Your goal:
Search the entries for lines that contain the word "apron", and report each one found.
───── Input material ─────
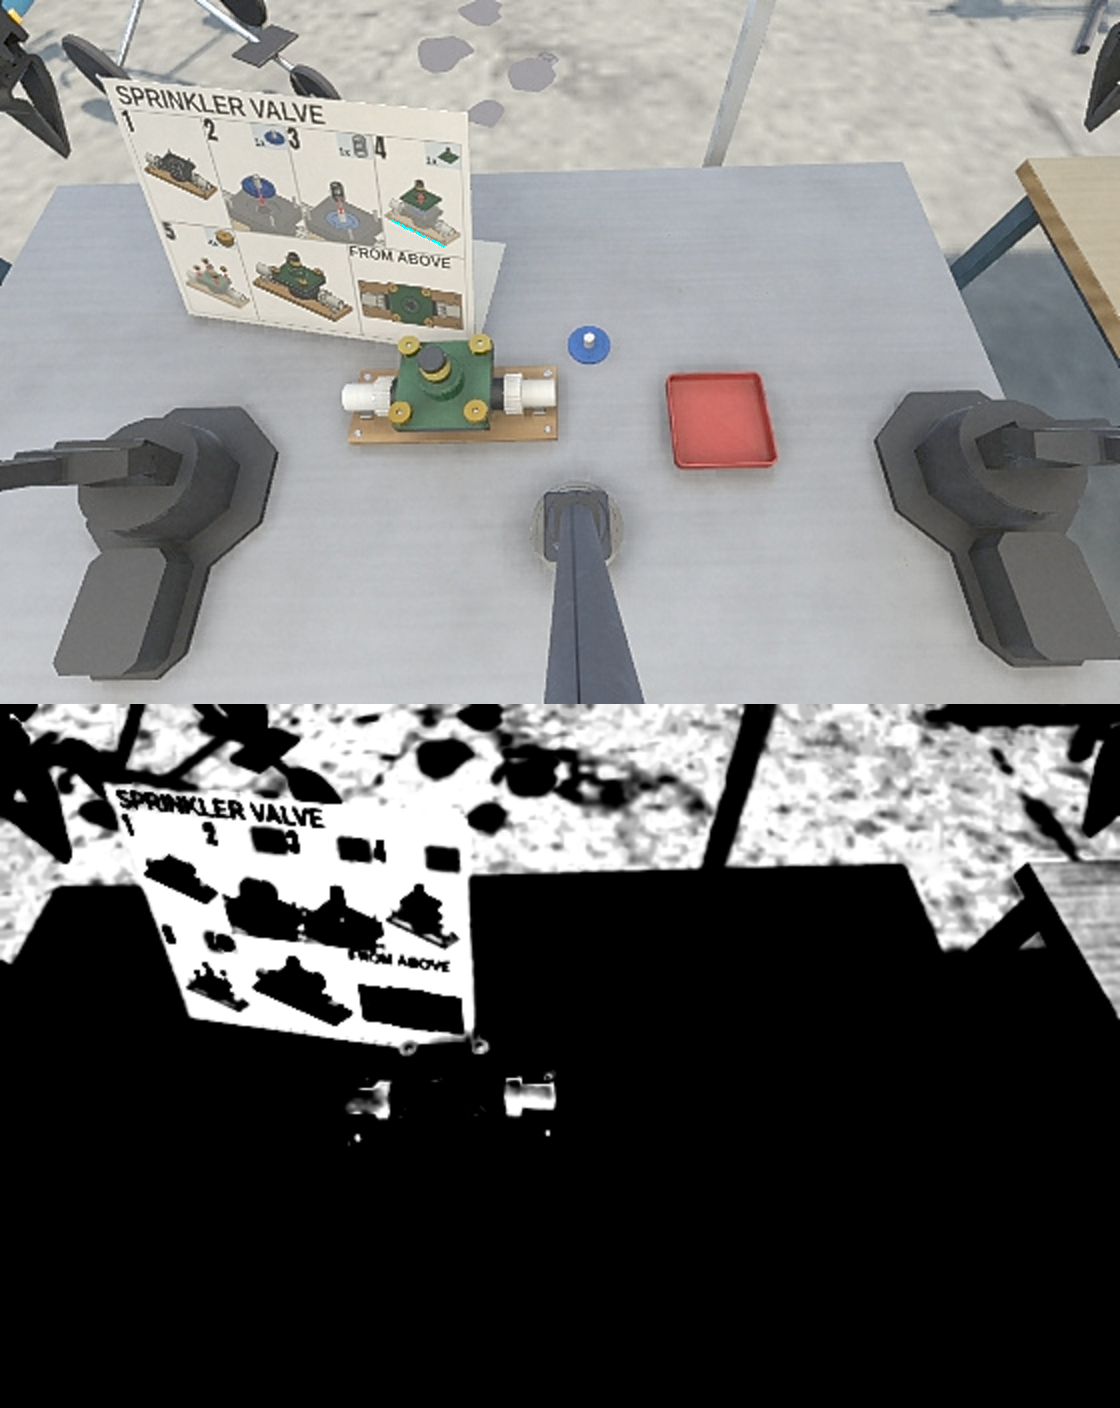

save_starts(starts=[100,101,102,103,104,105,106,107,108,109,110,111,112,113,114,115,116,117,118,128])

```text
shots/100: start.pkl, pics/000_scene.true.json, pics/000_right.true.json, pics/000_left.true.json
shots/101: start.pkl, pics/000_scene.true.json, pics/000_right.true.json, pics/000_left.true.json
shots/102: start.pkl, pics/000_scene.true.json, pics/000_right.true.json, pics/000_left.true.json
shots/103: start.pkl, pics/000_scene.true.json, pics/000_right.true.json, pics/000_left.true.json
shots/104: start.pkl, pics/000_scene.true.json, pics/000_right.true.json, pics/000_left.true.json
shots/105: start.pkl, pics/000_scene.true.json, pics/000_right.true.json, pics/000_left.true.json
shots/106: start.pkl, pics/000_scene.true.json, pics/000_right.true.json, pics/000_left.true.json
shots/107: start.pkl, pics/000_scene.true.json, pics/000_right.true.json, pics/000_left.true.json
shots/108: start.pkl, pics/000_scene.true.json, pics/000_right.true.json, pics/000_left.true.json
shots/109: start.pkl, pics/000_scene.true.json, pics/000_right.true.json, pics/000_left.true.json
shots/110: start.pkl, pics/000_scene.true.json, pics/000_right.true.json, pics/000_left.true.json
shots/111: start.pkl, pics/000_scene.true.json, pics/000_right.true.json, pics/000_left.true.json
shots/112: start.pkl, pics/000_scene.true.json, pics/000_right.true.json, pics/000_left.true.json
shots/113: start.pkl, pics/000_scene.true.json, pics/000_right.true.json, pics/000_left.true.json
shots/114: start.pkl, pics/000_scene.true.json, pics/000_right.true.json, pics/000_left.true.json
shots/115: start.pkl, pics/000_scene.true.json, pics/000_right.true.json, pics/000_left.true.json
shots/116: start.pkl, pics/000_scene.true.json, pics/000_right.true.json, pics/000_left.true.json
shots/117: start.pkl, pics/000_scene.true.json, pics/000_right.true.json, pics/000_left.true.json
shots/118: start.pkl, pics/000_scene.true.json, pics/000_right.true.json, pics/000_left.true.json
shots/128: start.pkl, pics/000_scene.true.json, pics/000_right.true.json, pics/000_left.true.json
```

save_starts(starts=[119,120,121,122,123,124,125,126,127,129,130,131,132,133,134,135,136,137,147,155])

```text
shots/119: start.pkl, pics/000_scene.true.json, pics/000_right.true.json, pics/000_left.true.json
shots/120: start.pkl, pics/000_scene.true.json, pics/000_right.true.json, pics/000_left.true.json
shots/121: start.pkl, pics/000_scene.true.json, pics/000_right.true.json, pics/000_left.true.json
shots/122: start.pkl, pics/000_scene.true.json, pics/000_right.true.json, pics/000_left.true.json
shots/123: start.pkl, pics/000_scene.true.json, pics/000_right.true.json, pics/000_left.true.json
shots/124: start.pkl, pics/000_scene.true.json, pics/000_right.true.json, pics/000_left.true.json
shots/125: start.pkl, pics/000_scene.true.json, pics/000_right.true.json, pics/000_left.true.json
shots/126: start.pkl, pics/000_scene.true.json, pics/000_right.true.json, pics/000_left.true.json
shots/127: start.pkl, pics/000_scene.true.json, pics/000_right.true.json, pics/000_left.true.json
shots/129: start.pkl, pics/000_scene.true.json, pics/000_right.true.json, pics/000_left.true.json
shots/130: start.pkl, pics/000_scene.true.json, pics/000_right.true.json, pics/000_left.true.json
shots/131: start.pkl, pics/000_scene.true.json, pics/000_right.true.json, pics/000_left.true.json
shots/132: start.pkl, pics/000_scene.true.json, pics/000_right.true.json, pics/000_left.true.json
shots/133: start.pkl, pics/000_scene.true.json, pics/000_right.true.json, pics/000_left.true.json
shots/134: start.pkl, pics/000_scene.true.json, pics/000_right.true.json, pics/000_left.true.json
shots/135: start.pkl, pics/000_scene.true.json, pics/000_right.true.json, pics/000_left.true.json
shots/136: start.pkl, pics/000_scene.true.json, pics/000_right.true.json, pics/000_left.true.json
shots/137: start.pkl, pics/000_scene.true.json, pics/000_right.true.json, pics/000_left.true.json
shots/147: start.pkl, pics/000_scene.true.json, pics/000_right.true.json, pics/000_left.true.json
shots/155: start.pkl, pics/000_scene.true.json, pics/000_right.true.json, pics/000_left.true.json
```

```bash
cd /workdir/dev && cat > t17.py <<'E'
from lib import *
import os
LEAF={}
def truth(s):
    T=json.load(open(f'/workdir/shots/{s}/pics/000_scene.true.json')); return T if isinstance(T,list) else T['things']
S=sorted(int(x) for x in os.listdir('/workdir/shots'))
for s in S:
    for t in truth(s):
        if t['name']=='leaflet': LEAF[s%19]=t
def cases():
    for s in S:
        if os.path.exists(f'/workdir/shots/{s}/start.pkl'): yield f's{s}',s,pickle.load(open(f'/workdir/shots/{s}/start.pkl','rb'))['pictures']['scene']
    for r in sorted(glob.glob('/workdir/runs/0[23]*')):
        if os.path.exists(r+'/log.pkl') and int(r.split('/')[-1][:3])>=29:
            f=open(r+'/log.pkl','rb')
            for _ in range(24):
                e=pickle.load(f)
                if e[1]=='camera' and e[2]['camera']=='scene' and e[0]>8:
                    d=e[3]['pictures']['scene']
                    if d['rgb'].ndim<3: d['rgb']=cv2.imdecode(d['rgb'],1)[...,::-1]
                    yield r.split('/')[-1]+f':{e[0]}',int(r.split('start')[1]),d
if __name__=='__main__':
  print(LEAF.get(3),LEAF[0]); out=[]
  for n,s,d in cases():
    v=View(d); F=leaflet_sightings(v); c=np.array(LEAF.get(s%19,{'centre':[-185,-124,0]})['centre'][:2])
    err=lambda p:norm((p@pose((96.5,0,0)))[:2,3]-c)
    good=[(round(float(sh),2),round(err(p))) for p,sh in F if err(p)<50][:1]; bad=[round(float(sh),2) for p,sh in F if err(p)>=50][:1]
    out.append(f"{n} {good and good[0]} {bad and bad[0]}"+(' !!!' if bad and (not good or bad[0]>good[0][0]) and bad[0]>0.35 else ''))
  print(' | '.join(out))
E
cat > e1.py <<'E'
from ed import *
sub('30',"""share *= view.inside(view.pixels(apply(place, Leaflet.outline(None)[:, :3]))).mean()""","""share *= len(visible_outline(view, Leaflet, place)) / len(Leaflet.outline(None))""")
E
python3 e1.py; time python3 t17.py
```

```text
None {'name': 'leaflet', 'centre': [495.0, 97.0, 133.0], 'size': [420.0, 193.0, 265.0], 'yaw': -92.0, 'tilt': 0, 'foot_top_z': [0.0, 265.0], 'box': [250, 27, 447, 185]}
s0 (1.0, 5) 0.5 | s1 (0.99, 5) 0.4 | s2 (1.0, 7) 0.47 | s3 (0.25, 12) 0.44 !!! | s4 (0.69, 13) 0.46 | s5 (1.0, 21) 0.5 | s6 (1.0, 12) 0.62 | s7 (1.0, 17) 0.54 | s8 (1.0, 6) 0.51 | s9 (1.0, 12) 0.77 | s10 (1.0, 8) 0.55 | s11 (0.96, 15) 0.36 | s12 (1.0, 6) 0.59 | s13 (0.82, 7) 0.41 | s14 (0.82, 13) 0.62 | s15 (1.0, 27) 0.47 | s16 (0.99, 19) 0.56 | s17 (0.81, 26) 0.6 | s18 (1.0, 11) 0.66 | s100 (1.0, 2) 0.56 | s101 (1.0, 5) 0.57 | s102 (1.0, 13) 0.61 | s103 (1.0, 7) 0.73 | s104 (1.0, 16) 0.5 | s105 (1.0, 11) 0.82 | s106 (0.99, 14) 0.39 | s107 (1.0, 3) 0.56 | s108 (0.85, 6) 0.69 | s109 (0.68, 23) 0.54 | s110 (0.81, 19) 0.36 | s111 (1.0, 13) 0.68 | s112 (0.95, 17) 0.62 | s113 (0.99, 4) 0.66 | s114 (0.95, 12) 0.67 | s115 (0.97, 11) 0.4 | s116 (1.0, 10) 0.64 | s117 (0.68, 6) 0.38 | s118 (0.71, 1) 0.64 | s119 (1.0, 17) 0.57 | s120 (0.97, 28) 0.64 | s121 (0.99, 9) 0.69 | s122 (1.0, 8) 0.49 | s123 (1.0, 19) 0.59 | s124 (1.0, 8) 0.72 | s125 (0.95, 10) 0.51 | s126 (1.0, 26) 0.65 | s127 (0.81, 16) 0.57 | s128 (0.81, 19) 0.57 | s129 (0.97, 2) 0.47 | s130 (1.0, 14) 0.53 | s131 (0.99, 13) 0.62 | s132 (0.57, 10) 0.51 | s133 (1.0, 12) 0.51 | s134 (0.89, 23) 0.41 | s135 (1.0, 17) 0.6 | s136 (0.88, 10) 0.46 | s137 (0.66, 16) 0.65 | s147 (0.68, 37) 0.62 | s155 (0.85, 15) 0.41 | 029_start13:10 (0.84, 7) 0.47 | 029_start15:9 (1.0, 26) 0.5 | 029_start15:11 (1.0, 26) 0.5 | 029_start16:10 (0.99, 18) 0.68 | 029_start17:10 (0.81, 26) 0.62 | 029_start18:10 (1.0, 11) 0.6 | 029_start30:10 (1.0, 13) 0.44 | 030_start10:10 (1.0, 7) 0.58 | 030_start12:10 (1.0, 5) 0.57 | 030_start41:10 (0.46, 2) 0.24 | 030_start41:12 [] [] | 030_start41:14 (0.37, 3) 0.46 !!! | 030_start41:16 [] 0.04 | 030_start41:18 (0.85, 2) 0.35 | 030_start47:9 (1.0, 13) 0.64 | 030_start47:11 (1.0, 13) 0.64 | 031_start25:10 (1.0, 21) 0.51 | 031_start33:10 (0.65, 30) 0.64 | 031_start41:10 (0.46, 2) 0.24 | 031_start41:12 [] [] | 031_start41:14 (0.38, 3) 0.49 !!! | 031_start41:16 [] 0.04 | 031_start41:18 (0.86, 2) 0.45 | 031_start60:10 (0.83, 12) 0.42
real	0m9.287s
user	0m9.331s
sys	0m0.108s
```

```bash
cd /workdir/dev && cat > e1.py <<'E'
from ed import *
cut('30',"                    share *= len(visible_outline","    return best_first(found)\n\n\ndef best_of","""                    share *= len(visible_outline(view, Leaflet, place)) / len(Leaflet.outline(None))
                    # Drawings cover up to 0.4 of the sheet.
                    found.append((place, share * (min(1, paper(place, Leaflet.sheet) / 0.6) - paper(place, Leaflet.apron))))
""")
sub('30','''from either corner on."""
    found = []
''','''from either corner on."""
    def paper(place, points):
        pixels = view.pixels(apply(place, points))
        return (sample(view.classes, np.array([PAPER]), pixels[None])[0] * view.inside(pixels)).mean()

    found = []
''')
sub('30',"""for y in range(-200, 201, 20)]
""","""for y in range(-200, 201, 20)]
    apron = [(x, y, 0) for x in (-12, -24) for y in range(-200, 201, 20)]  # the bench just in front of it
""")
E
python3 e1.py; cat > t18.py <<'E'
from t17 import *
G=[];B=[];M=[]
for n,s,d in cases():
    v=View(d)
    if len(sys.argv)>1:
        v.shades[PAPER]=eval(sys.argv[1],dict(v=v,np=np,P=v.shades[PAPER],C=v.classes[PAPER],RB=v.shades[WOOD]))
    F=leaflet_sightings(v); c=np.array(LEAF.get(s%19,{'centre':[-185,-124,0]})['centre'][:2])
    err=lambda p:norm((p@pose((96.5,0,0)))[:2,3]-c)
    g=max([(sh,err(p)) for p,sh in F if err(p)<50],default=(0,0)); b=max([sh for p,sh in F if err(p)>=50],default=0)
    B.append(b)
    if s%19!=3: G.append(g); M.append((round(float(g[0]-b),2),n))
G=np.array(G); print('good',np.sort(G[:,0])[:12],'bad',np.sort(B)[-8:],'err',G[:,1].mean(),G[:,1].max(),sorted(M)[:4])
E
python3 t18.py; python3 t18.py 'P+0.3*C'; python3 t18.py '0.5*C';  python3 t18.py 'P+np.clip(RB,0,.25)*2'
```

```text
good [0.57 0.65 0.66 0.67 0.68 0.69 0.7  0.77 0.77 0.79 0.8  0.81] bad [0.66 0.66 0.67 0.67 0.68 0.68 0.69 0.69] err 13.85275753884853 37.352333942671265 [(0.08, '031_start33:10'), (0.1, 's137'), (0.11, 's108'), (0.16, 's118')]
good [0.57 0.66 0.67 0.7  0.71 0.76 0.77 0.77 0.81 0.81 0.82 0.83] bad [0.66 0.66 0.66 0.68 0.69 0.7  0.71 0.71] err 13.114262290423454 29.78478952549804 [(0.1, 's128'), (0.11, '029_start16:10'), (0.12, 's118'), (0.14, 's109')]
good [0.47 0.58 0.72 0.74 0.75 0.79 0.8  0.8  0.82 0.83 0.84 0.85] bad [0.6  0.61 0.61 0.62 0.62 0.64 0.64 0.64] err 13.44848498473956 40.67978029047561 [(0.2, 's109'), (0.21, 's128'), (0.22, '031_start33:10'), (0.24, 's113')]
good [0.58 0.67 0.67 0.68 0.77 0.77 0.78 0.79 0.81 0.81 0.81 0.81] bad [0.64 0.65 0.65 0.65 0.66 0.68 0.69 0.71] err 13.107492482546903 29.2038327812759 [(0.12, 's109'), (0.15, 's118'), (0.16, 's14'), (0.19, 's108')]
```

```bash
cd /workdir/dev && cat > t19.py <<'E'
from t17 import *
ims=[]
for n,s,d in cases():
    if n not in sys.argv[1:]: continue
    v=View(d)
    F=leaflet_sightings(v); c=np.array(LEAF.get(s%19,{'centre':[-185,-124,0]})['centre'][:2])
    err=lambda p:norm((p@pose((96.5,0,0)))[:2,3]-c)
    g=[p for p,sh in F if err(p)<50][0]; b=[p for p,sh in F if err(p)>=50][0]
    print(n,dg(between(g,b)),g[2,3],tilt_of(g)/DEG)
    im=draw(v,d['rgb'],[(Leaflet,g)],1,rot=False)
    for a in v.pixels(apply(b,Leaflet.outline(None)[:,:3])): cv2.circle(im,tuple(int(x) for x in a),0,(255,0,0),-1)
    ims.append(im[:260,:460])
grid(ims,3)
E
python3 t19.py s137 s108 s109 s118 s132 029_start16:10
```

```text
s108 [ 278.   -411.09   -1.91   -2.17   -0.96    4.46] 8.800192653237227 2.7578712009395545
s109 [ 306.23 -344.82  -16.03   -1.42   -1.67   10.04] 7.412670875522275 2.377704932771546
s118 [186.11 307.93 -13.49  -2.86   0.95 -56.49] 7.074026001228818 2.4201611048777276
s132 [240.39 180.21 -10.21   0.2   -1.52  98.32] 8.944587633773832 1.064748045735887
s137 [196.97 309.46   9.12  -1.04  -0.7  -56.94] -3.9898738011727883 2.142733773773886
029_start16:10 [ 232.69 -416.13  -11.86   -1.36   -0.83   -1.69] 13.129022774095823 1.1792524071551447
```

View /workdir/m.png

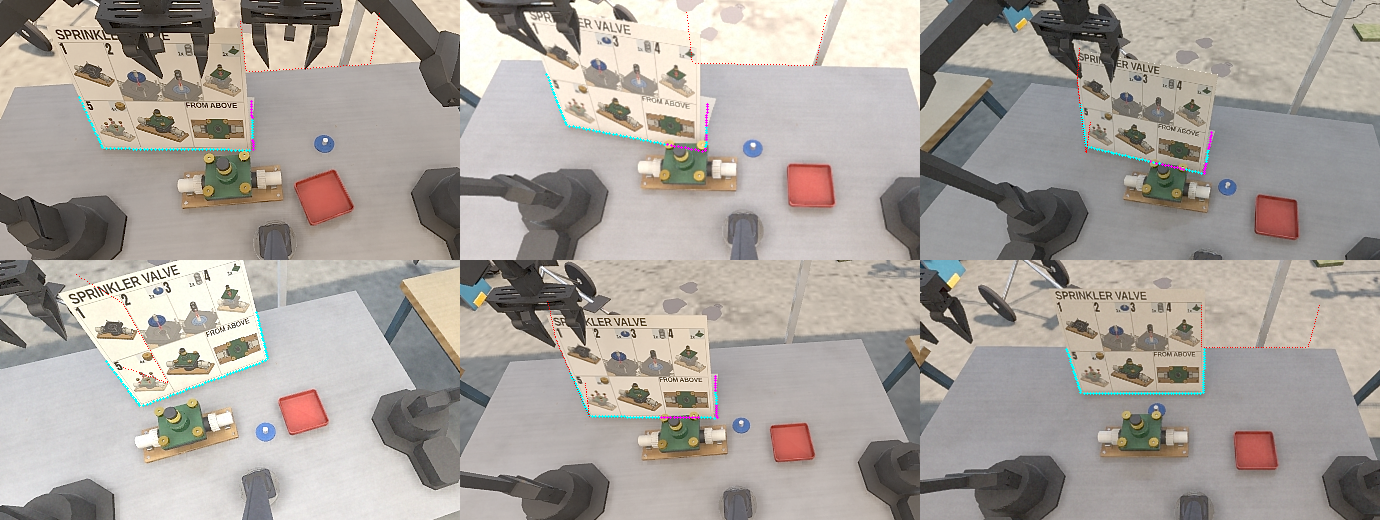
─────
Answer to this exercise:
                    found.append((place, share * (min(1, paper(place, Leaflet.sheet) / 0.6) - paper(place, Leaflet.apron))))
    apron = [(x, y, 0) for x in (-12, -24) for y in range(-200, 201, 20)]  # the bench just in front of it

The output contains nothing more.